However I decided to manually calibrate my printer using the attached script with a set of digital callipers I use for tramming my mill, which are attached to a magnetic clamp. With it I am getting within +/- 0.01mm using the following settings in GPX.

[x]

steps_per_mm=88.95

[y]

steps_per_mm=88.95

As always YMMV.

[Wingcommander]

Just to clarify, this is measuring/calibrating the carriage movement, not the extruded output.

[Steve Johnstone]

Thanks Wingcommaner, I will calabrate the printer after I have installed Carl's X ends.

Out of curiosity how far was your printer out?

Hope you and your family have a fantastic New Year.

Steve

[Wingcommander]

Out of curiosity how far was your printer out?

The original makerbot steps_per_mm setting of 88.573186 was out by about 0.42mm over a 100mm distance.

I know its not much, but I am printing bike part samples that we plan to forge in Aluminium, so I needed them to be as dimensionally accurate as possible - clearly I can't compensate for die swell in ABS if my printer's X/Y movement is out by the width of an extrusion across the length of a part. Y axis backlash is still about 0.3mm, so longer term I am thinking of mounting a Kysan stepper on the left front pillar and driving the gantry directly from the Y axis front axle to see if I can eliminate this to some extent. 

Basically if you are not printing engineering samples, none of this really matters - however I am so it does.

[Dan Newman]

On 30/12/2013, 11:10 PM, Wingcommander wrote:
> Just to clarify, this is measuring/calibrating the carriage movement, not
> the extruded output.

And, BTW, I had pretty similar numbers -- 88.94 steps/mm -- for my Rep 2 which was
made/shipped roughly around the same time as yours. I used a large dial indicator
built for measuring backlash on CNC equipment.

It's been really tempting to change the numbers the machine def's for RepG to
the 88.888888 [more correct theoretical values]. I've just been unsure of how much confusion
that might cause....

Dan

[billyd]

I use the caveman method:

Print the part. Measure it. Scale the model in each axis to compensate for measured errors. Reslice and print again. Perfection.

[Wingcommander]

And, BTW, I had pretty similar numbers -- 88.94 steps/mm

That is reassuring. A dial indicator would probably have been better, my digital calipers went haywire at first - probably EMI from the stepper motor coils in the extruder. Once I repositioned it, everything worked fine, but not after me first swapping batteries and scratching my head a bit.

[Enginwiz]

Simplify3D 2.0.1 installs GPX version 1.3 without a GPX.ini.

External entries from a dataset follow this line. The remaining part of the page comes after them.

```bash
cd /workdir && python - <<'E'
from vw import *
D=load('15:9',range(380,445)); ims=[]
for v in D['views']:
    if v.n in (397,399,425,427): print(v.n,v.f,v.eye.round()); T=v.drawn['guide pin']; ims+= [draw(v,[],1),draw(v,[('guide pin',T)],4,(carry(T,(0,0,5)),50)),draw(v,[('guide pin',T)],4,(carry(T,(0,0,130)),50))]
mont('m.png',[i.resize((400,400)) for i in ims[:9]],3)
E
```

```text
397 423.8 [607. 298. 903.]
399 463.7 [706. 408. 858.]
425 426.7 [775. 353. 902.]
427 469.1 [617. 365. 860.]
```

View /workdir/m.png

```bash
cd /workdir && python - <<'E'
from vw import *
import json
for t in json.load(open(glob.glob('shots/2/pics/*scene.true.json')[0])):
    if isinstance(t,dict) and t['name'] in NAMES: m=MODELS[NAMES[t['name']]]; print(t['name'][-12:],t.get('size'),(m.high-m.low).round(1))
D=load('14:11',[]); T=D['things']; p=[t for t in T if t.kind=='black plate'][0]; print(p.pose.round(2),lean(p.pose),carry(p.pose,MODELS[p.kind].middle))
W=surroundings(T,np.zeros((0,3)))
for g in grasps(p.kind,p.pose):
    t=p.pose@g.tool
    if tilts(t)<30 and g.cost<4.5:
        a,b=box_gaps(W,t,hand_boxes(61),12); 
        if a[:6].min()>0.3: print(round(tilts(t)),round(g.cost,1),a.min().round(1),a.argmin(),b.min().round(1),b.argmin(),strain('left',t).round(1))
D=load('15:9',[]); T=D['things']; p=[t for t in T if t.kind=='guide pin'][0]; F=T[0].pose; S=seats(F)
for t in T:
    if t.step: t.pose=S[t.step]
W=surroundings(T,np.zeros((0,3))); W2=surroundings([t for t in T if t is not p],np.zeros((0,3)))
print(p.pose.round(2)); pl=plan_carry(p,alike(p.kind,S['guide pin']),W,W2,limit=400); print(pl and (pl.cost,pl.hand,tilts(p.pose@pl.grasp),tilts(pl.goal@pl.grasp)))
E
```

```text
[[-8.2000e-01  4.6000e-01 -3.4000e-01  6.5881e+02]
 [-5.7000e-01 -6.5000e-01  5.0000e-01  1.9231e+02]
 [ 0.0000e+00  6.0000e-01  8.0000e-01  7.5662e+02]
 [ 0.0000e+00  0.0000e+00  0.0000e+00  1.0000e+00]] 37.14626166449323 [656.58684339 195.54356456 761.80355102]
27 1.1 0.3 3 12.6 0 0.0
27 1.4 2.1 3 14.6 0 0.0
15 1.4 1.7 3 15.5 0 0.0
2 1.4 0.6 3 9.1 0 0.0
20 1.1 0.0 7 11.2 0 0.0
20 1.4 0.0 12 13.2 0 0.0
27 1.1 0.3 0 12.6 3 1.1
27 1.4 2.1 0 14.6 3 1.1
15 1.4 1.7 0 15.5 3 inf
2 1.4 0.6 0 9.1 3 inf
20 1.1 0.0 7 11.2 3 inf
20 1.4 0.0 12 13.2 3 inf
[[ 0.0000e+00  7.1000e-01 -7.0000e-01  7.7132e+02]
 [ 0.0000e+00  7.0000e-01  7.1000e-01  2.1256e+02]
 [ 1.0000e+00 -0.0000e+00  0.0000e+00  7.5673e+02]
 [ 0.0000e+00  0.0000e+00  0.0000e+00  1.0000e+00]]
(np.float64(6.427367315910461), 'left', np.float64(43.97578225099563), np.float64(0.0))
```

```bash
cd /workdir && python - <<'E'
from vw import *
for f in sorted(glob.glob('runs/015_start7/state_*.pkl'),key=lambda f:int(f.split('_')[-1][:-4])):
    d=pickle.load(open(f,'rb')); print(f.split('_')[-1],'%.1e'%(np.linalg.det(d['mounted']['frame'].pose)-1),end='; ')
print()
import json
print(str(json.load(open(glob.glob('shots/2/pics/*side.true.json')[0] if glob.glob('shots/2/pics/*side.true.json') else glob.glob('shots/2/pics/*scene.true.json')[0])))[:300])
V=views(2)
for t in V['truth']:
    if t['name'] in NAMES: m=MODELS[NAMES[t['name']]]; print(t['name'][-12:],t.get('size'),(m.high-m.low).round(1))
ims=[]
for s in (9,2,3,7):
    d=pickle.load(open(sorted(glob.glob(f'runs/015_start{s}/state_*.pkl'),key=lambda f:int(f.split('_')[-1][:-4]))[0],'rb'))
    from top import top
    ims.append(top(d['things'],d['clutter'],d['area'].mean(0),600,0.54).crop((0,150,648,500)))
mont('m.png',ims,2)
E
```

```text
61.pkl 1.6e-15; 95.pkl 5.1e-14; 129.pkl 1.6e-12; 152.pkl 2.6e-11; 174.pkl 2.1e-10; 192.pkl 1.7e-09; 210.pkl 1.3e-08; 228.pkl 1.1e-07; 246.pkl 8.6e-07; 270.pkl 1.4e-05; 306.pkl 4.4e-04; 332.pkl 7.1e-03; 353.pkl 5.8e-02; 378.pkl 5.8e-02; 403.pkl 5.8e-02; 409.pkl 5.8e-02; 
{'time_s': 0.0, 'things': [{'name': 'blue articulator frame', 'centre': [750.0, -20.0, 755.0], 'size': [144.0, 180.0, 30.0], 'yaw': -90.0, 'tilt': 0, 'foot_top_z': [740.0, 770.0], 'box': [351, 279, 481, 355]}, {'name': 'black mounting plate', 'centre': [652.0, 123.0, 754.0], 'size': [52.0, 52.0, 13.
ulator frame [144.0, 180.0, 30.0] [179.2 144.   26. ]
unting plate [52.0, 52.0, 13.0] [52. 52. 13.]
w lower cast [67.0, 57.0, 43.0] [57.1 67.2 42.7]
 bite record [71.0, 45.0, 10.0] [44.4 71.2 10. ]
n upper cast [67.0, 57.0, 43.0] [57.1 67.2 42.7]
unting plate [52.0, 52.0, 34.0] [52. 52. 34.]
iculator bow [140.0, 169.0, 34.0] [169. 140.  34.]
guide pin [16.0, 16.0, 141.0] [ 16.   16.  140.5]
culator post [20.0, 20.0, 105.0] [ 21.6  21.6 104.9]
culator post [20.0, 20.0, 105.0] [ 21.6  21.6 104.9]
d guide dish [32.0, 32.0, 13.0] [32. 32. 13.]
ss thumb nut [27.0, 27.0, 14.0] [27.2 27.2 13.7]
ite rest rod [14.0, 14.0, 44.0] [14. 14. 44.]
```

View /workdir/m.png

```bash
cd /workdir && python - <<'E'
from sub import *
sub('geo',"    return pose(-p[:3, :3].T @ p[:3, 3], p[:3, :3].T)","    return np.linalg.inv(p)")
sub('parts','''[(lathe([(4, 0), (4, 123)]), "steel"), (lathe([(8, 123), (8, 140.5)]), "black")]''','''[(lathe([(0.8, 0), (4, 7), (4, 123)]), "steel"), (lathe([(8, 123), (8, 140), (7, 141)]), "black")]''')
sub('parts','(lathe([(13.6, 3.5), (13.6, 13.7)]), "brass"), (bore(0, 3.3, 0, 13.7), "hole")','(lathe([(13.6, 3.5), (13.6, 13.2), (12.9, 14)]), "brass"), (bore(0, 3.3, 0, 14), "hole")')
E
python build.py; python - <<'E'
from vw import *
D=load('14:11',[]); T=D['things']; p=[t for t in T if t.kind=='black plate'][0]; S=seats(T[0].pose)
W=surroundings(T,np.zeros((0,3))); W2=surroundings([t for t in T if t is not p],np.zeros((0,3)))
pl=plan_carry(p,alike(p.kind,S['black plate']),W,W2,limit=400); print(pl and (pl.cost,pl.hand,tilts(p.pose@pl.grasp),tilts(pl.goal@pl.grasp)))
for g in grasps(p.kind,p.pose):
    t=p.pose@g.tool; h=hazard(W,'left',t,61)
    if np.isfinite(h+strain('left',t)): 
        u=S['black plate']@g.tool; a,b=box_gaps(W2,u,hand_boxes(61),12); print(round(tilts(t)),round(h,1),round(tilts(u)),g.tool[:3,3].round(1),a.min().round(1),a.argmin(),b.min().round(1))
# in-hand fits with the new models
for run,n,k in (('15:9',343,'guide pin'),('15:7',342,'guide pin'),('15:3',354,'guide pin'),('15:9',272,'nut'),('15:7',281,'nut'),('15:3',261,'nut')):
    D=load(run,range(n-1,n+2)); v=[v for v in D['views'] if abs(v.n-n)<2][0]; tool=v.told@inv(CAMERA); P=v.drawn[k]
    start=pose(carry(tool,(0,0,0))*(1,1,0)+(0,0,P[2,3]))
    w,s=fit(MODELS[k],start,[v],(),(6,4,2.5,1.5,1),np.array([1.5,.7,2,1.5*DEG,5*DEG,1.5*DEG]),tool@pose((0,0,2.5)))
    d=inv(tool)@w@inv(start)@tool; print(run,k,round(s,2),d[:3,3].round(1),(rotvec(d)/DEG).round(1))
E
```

I tried to put together a GPX.ini for my Replicator 2 with the heated build plate

that includes your new calibration values for the X- and Y-axis steps per mm.

Then I printed the 110 mm calibration piece http://www.thingiverse.com/thing:28109

The measured outer dimensions of the printed part are 109,6 mm along the X and Y axis at the new 88.95 steps per mm.

I increased the steps for both axes to 83.3 steps per mm in the GPX.ini and the dimensions of the next print stayed the same.

Does the enclosed GPX.ini (with your 88.95 values) have all the necessary settings for the Rep2HBP or did I miss something?

[Wingcommander]

This is all you need.

;
;  gpx.ini
;
; gcode to x3g conversion configuration file

[printer]

; specify the machine definition using a pre-defined built-in type identifier
; NOTE: settings are order dependent, so always start with this settng
;    r1  = Replicator 1 single
;    r1d = Replicator 1 dual
;    r2  = Replicator 2 (default)
;    r2h = Replicator 2 with HBP
;    r2x = Replicator 2X

machine_type=r2h

; specify the gcode flavor
;
; reprap = M109 Set Extruder Temperature and Wait
; makerbot = M109 Set Build Platform Temperature (Same as M140)

gcode_flavor=makerbot

build_progress=1

; SD Card path - if inserted the x3g file will be written there
;sd_card_path=/Volumes/THINGS

[x]
steps_per_mm=88.95

[y]
steps_per_mm=88.95

[Enginwiz]

Thank you for posting the correct syntax for the GPX.ini. 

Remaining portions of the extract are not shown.